$A = \left( \begin{array}{ccccc} 1 & 1 &1&1&1 \\ 1&2&2&2&2 \\ 1&2&3&3&3\\ 1&2&3&4&4\\ 1&2&3&4&5 \end{array} \right)$

How to find eigenvectors of $A$? Since $A$ is real symmetric, it has a basis consisting of eigenvectors and we can see vectors of all ones is not an eigenvector. Does that mean no eigenvector of $A$ is orthogonal to vector of all ones?


Assume that there is an eigenvector $v$ with eigenvalue $\lambda$ of $A$ that is orthogonal to $e=(1,\dots,1)^T$. Then we get $$ Av = \pmatrix{ 0 \\ \lambda v_2 \\ \vdots \\\lambda v_n}. $$ Hence $v_1=0$. This implies that the vector $v$ is orthogonal to $(0,1,1,1,1)^T$. It follows $v_2=0$, and, per induction, $v=0$.

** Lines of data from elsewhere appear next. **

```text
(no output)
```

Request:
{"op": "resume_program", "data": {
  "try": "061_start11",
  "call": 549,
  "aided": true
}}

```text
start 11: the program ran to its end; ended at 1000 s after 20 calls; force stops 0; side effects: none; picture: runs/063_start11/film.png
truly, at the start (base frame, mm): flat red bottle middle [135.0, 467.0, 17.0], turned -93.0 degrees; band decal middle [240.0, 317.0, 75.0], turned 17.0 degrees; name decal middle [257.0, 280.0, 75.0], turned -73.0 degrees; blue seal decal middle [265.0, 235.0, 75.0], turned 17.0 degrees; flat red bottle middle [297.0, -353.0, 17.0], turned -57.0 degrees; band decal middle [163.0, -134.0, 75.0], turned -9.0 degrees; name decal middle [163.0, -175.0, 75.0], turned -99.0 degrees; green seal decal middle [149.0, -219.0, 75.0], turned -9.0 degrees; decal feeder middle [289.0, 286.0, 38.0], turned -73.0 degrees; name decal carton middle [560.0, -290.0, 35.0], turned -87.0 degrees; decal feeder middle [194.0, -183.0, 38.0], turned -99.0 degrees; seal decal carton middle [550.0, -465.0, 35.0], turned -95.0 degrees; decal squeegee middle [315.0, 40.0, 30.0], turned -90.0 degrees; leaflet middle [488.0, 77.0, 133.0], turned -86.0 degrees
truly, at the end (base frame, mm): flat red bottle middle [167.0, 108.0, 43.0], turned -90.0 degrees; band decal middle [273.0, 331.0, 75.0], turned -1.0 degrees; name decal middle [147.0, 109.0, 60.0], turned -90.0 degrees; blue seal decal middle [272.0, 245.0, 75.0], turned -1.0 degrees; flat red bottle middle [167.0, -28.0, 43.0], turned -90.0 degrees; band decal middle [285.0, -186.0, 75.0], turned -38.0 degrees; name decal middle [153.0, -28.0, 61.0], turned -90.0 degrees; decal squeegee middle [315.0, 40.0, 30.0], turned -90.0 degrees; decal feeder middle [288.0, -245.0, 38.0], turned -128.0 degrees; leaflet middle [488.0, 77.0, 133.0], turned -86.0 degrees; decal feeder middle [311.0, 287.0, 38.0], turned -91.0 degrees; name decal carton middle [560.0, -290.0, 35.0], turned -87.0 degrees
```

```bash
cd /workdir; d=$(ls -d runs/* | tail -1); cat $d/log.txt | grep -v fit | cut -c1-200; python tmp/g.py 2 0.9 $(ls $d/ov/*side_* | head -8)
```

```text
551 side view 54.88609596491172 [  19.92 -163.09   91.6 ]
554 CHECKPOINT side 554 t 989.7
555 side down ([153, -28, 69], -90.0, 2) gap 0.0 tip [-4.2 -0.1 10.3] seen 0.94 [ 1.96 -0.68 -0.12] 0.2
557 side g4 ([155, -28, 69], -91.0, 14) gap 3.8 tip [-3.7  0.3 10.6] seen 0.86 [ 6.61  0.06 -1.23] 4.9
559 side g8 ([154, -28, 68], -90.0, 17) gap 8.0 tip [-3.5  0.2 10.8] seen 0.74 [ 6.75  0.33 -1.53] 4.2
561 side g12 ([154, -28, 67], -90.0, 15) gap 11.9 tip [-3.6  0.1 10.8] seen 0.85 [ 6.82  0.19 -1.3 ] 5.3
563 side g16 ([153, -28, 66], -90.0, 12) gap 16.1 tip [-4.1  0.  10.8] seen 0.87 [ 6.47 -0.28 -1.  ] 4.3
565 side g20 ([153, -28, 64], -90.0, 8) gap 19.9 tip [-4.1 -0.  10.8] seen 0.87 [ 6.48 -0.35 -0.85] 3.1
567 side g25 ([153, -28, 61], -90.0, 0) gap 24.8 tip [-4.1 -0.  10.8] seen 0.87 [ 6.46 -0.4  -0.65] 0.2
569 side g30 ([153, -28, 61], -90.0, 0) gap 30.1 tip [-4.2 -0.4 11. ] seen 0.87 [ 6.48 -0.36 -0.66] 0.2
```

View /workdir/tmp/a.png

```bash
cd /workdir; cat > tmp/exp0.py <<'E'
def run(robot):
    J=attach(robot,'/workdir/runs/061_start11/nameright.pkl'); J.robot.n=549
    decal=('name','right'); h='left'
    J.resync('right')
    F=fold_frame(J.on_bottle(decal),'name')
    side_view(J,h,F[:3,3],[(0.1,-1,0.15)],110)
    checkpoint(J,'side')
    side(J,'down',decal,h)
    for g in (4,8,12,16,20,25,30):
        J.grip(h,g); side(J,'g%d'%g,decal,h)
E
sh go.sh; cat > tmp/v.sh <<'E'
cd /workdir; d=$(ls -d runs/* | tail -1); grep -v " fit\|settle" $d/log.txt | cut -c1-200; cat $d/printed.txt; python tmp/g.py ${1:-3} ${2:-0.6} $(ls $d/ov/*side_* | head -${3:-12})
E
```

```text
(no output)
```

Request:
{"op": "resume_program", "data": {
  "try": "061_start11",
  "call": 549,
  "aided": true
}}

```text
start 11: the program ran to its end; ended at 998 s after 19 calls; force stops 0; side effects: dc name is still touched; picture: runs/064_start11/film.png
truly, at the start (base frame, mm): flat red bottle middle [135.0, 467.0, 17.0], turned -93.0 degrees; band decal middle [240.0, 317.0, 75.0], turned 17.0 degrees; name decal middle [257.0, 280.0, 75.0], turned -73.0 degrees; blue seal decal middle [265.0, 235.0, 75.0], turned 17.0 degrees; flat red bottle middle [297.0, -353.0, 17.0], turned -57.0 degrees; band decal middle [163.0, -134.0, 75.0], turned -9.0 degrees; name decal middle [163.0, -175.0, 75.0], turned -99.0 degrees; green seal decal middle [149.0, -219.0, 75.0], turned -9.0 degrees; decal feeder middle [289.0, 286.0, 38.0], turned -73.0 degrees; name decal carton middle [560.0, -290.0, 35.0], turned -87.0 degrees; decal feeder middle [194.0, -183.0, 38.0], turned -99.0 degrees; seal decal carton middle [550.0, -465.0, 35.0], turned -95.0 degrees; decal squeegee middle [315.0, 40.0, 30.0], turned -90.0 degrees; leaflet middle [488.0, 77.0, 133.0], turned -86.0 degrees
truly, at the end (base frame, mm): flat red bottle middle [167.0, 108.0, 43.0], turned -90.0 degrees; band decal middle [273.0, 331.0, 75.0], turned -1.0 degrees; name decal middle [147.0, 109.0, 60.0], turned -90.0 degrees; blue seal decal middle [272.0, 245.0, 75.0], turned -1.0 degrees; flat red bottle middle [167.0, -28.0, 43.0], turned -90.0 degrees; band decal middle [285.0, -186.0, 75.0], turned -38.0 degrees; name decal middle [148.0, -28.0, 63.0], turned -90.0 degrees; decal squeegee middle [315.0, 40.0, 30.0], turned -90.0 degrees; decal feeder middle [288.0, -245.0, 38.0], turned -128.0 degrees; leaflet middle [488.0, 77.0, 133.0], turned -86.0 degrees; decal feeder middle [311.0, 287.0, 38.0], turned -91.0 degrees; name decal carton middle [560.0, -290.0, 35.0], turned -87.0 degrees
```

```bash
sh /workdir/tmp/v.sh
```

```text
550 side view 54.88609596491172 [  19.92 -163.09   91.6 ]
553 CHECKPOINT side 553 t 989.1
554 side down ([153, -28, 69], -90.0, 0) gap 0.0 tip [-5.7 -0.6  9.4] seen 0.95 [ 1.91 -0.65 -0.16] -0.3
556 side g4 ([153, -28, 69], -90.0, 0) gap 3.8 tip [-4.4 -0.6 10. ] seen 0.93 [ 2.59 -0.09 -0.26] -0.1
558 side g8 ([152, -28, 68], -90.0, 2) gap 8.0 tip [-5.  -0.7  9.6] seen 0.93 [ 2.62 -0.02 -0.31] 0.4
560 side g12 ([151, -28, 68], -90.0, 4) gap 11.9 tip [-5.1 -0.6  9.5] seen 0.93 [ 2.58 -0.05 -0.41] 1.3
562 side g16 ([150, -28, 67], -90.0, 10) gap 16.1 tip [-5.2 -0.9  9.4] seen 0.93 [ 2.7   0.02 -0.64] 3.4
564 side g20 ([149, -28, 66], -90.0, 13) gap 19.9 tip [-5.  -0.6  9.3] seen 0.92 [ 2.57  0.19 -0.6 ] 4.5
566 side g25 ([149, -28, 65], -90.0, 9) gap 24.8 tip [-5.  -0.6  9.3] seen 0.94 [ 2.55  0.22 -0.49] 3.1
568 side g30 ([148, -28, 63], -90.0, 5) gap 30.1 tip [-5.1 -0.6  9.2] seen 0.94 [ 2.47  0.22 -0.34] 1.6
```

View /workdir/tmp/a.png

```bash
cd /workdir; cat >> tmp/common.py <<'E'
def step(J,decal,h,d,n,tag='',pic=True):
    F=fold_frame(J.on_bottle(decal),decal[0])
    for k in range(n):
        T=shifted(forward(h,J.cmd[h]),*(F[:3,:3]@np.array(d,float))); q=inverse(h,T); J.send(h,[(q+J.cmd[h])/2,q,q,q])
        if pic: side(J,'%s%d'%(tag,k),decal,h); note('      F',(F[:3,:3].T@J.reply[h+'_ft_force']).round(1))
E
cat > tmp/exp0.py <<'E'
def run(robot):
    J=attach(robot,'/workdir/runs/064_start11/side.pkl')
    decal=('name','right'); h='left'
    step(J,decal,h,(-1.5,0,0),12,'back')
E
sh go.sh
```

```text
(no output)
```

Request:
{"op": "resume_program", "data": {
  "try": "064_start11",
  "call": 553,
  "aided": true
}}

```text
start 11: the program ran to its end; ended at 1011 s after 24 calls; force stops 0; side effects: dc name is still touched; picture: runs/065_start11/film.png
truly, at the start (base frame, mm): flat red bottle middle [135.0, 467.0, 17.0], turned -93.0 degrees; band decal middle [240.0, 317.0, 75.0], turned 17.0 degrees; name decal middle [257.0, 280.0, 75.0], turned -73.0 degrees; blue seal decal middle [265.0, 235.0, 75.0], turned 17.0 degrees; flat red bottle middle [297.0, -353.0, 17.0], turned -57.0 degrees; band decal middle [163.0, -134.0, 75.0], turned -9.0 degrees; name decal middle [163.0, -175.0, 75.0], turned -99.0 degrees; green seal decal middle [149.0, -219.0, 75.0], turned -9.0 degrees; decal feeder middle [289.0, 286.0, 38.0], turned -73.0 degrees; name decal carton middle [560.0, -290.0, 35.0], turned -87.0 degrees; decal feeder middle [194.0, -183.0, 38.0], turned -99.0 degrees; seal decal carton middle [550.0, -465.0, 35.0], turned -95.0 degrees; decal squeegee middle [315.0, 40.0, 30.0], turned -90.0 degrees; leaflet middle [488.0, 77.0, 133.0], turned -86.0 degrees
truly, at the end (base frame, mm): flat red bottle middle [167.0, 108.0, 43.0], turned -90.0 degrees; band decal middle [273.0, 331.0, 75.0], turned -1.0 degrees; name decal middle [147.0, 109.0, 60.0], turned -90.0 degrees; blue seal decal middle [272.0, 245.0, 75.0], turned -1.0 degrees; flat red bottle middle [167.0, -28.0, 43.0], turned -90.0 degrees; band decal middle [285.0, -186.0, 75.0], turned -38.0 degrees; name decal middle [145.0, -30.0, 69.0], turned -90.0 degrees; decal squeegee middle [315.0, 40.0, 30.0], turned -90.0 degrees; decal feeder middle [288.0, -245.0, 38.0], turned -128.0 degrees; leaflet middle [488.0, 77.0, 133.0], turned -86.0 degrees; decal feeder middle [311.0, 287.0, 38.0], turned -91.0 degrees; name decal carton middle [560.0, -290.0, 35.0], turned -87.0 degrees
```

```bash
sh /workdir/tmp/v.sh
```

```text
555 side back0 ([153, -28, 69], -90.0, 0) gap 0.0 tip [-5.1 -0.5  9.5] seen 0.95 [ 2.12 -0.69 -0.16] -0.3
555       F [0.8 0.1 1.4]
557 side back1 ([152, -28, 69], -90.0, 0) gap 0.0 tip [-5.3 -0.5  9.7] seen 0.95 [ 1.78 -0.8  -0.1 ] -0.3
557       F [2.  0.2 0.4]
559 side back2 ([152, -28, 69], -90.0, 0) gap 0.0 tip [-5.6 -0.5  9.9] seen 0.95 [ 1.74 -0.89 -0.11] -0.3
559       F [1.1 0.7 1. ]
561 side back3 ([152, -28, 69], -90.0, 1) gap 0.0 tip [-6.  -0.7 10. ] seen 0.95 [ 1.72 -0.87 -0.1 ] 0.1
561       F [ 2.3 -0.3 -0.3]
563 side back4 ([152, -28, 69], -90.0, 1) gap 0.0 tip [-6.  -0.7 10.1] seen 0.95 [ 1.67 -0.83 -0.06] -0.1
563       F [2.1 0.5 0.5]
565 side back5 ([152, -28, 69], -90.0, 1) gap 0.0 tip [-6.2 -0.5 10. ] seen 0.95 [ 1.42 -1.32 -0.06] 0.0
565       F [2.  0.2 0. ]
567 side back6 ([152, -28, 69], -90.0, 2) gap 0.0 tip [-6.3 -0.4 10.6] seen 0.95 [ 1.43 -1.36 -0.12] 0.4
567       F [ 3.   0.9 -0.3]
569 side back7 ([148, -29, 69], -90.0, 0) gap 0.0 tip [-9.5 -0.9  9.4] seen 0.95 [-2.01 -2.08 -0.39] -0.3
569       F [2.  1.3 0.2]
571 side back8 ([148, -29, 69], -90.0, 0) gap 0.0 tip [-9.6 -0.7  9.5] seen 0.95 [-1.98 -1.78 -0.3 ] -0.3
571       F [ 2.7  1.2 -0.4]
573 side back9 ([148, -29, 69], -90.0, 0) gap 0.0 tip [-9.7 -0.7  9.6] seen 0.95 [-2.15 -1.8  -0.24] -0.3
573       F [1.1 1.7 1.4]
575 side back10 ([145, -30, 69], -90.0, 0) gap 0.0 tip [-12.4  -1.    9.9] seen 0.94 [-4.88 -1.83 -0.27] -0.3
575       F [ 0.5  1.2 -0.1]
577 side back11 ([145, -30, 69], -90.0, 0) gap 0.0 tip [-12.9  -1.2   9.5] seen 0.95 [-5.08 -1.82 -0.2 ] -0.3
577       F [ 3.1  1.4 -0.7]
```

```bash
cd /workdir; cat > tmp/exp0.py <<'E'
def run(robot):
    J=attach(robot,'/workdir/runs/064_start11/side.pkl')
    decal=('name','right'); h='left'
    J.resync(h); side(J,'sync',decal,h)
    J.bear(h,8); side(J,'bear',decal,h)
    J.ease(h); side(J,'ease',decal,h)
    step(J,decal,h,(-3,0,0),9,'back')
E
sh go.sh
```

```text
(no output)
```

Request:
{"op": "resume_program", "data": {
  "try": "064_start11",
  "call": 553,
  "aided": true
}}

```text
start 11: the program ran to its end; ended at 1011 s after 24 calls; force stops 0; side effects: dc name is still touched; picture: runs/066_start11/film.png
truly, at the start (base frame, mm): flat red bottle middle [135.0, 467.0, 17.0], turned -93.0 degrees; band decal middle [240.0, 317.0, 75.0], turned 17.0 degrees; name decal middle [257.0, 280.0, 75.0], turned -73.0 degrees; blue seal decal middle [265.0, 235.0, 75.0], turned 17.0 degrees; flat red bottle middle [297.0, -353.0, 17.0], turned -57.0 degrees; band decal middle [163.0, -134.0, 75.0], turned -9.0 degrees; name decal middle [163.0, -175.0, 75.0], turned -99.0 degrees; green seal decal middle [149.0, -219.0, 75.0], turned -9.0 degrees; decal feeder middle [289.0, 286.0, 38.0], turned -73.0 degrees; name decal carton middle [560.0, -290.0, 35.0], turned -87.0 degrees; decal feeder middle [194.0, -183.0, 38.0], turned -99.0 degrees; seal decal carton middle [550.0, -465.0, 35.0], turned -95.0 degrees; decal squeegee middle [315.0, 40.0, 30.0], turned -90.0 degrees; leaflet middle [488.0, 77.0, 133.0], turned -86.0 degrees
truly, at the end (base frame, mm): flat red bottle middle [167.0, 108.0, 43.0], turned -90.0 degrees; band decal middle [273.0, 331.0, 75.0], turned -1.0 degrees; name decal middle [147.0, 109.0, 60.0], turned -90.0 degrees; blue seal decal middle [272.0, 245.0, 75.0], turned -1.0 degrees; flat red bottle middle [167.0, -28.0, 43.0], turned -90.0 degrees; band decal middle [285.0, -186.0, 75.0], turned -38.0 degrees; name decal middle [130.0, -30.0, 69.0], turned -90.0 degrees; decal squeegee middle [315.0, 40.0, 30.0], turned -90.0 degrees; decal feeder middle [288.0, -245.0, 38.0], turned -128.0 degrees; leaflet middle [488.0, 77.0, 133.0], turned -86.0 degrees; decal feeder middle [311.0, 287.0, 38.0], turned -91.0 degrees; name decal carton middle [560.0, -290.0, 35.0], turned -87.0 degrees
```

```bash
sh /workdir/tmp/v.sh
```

Hence that there is no eigenvector of $A$ that is orthogonal to $e$.

This reasoning is only valid due to the special structure of the matrix. In general, the implication: $w\ne0$ is not an eigenvector $\Rightarrow$ no eigenvectors of the matrix are orthogonal to $w$ is not true.